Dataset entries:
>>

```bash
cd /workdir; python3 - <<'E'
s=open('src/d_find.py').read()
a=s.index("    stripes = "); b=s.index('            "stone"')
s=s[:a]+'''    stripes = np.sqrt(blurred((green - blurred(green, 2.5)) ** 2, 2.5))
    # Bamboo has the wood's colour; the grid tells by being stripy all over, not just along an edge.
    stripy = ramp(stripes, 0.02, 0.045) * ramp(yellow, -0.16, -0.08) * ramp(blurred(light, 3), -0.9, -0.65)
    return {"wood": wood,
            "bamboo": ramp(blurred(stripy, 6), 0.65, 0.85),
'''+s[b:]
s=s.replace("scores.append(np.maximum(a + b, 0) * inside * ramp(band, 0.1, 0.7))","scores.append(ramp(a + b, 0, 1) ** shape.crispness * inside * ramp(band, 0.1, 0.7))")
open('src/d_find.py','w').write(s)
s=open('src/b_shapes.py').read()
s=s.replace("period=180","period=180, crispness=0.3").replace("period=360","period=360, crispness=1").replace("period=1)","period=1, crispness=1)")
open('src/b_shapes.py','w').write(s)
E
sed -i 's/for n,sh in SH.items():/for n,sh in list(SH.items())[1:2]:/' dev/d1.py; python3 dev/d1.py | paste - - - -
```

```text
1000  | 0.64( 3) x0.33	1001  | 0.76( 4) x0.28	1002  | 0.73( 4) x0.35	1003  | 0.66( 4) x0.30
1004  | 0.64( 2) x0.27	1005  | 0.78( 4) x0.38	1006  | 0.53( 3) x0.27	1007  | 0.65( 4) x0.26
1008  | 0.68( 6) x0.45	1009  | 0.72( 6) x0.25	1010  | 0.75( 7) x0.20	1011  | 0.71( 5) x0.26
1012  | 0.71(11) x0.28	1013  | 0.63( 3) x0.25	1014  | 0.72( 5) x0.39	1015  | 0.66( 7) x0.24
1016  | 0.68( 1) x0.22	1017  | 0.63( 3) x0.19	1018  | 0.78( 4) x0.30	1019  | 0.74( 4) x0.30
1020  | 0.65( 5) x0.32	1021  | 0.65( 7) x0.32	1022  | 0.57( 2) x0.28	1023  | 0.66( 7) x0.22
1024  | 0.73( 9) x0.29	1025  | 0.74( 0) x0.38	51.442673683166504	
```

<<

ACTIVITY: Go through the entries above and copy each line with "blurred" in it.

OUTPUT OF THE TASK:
s=s[:a]+'''    stripes = np.sqrt(blurred((green - blurred(green, 2.5)) ** 2, 2.5))
    stripy = ramp(stripes, 0.02, 0.045) * ramp(yellow, -0.16, -0.08) * ramp(blurred(light, 3), -0.9, -0.65)
            "bamboo": ramp(blurred(stripy, 6), 0.65, 0.85),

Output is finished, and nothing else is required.